Henry A. Wallace
Name at birth: Henry Agard WallaceHenry A. Wallace of Iowa was the vice president of the United States under President Franklin D. Roosevelt, from 1941 until 1945. Wallace was Roosevelt's second vice president, after John Nance Garner (1933-41) and before Harry S. Truman (1945). Henry A. Wallace came from an Iowa farming family -- both his father and grandfather edited and published an influential journal, and his father had served as the Secretary of Agriculture under President Herbert Hoover, a Republican. Known for his scientific knowledge of crops, Wallace was picked by Roosevelt to be Secretary of Agriculture in 1933. For the election of 1940, Roosevelt picked Wallace as his running mate. An oddball and an idealist, Wallace didn't quite mesh with the Washington political scene, and his pro-Soviet stance separated him from Roosevelt.

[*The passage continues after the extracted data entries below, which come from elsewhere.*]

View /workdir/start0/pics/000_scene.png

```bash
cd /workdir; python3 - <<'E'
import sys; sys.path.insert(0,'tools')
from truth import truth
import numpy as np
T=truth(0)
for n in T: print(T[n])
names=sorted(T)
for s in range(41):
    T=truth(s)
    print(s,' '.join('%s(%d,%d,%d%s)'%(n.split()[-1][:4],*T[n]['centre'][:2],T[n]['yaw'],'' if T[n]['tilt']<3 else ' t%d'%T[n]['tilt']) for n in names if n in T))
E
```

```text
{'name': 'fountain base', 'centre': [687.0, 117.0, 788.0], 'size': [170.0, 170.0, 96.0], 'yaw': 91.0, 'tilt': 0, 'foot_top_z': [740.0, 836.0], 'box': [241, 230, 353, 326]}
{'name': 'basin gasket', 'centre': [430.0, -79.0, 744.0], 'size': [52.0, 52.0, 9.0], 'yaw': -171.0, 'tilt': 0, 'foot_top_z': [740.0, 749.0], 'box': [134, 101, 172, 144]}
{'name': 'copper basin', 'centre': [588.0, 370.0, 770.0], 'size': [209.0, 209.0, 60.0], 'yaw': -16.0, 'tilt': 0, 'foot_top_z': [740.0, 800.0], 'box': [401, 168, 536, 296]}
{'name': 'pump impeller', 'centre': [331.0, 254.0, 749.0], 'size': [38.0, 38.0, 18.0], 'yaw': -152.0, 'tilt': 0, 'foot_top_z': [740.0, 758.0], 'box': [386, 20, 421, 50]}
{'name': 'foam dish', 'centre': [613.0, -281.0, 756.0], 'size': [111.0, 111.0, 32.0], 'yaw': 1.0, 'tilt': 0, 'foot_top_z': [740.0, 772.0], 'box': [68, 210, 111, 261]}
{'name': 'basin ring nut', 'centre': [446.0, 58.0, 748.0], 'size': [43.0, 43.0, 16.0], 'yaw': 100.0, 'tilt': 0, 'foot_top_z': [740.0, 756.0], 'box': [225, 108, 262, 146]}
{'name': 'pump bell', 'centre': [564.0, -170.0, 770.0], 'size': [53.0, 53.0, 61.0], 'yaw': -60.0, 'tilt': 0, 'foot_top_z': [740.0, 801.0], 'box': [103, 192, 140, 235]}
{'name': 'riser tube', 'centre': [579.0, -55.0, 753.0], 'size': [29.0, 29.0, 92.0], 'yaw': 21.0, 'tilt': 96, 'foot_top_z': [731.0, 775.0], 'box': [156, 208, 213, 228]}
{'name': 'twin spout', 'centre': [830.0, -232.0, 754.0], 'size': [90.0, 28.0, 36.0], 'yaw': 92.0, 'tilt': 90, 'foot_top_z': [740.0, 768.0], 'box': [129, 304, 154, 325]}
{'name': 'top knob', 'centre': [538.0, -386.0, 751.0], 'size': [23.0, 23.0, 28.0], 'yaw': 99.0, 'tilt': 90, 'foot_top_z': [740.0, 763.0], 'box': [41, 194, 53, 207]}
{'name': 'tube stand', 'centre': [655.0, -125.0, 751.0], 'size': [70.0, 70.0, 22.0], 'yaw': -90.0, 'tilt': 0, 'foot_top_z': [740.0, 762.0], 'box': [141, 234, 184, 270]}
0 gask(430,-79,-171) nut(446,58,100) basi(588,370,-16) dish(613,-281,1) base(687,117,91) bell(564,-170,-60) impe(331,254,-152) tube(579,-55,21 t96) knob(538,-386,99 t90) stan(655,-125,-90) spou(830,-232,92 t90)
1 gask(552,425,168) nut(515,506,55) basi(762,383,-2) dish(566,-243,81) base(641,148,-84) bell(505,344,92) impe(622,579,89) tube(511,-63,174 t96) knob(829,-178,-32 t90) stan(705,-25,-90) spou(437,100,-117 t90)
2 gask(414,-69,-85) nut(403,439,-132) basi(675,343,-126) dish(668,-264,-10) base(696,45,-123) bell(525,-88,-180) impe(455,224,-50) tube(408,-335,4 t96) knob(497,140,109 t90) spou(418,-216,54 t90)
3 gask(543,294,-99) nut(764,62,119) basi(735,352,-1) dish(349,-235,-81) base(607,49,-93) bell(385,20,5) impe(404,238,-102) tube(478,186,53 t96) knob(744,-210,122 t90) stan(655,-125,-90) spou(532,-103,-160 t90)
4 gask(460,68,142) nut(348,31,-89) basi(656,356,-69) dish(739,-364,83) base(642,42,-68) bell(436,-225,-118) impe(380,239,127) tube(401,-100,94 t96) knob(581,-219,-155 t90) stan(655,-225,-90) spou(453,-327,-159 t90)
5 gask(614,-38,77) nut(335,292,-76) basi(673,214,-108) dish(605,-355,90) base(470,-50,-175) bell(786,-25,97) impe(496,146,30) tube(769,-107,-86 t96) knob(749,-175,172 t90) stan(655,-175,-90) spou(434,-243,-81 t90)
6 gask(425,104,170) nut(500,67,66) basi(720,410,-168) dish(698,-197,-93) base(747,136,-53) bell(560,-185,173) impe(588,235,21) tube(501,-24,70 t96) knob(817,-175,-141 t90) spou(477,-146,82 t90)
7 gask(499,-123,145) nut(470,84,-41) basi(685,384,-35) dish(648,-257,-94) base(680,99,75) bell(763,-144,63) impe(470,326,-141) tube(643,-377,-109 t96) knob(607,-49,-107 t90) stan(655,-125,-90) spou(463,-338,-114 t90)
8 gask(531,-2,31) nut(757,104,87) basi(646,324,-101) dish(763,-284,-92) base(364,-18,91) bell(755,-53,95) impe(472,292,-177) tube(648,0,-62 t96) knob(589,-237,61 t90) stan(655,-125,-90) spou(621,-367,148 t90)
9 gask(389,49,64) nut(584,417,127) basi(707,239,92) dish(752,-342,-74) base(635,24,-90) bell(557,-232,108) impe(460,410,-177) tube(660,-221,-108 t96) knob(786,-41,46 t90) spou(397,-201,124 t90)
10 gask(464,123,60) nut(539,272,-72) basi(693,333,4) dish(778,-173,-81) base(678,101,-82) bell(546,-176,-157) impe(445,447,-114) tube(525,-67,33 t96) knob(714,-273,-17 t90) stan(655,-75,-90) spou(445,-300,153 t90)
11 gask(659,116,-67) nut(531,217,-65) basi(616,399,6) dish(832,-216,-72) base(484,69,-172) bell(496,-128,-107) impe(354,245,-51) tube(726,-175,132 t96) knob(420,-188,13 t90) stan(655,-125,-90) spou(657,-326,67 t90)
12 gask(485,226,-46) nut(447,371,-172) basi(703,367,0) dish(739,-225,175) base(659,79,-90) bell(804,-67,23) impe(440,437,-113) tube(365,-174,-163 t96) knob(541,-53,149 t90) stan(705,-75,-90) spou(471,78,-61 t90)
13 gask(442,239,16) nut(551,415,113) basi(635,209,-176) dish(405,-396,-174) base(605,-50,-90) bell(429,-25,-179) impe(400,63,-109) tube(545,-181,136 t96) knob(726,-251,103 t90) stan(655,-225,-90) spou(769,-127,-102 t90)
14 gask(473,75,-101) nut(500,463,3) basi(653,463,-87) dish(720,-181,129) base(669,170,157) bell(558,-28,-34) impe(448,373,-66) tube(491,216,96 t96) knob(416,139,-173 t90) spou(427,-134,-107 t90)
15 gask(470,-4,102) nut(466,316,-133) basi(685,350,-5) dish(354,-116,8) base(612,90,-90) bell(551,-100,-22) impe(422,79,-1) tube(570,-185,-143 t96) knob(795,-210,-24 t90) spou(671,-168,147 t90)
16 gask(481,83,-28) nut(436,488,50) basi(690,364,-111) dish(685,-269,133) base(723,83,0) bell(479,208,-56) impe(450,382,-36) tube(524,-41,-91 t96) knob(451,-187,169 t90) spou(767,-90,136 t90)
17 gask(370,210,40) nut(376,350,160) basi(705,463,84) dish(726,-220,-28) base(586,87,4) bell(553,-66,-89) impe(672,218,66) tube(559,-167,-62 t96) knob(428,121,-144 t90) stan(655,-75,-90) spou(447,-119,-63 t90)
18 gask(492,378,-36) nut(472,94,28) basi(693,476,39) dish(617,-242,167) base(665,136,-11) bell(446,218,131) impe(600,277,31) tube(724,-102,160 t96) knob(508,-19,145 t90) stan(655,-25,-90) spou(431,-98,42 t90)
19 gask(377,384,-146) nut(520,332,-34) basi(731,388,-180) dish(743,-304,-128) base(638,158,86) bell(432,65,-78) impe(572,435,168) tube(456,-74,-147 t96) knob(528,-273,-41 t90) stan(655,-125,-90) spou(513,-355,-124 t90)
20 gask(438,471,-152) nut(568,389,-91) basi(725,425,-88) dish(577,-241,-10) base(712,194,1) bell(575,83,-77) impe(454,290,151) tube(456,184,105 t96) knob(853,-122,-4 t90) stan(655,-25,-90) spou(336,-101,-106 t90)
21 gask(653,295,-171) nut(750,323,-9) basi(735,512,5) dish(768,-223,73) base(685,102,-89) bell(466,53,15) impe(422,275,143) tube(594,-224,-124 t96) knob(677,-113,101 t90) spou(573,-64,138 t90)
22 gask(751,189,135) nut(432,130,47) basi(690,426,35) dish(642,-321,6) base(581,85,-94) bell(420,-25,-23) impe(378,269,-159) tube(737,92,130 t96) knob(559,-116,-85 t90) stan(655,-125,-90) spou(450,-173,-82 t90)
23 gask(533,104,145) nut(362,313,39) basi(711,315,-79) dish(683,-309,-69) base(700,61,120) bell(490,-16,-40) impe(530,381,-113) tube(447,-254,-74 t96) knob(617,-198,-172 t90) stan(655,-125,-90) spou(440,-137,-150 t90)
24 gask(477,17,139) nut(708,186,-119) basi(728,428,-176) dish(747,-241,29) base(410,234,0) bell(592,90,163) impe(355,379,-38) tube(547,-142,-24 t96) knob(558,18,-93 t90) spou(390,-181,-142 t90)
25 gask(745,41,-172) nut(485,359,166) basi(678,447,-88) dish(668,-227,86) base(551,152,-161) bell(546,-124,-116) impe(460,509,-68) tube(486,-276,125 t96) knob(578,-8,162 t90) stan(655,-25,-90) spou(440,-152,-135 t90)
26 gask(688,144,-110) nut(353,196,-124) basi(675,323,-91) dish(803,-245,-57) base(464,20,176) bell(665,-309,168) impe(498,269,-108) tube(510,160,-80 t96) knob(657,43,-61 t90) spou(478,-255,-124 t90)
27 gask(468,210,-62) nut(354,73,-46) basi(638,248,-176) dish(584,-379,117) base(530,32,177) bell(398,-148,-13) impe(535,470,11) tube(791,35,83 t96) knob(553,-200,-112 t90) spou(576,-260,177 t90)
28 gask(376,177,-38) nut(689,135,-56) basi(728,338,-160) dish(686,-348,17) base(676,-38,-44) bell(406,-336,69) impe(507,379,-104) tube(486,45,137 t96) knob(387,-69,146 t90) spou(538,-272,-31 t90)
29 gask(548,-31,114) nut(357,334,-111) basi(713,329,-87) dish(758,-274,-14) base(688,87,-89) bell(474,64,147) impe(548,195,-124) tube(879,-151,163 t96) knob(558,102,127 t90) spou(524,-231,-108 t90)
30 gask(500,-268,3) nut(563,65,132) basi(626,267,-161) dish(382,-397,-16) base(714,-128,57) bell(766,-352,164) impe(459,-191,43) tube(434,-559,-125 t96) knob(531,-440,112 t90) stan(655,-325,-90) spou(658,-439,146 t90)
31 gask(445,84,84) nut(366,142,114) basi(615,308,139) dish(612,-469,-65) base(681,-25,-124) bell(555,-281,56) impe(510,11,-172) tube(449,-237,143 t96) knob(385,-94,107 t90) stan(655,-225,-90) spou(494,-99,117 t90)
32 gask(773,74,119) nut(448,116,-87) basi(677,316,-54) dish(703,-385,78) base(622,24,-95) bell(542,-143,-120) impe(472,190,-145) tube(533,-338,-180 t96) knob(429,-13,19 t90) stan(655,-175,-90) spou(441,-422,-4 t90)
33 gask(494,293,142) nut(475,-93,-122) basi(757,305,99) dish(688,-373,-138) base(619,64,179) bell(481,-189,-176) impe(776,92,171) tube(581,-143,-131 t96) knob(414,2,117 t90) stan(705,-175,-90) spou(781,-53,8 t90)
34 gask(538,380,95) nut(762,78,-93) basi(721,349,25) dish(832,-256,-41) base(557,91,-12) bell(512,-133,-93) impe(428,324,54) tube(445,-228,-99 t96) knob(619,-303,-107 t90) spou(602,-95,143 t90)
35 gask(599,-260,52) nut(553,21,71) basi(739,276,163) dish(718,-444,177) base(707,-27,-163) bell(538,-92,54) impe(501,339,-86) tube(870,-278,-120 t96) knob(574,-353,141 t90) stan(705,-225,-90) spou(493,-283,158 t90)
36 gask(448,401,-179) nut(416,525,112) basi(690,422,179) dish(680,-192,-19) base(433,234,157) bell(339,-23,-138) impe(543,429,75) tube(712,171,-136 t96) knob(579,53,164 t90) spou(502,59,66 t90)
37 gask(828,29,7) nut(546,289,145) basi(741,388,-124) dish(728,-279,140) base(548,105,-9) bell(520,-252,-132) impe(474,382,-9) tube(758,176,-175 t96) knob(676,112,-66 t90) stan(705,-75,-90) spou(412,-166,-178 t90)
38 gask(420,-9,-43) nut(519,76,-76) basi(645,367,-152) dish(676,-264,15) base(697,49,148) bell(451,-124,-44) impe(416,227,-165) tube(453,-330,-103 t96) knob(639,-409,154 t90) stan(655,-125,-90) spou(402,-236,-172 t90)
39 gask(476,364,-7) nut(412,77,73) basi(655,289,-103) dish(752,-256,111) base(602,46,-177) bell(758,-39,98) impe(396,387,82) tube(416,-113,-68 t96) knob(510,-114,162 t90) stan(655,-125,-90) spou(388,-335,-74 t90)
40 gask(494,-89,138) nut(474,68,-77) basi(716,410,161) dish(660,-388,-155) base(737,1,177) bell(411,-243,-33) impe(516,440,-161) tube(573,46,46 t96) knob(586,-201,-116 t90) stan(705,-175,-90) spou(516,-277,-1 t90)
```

In the election of 1944, the Democrats chose Truman over Wallace as the vice presidential candidate. Wallace is considered by some to have been a visionary for his progressive politics, and by others to have been a lunatic and unwitting dupe of the Soviet Union. He is best remembered for being an unusually active vice president and because he came so close to being the president. Had Roosevelt stuck with him, Wallace would have been in Harry Truman's place when Roosevelt died in 1945.
It was Henry A. Wallace who talked Franklin D. Roosevelt into putting the “Eye of Providence” on the reverse of the Great Seal (the eye and pyramid on a one-dollar bill).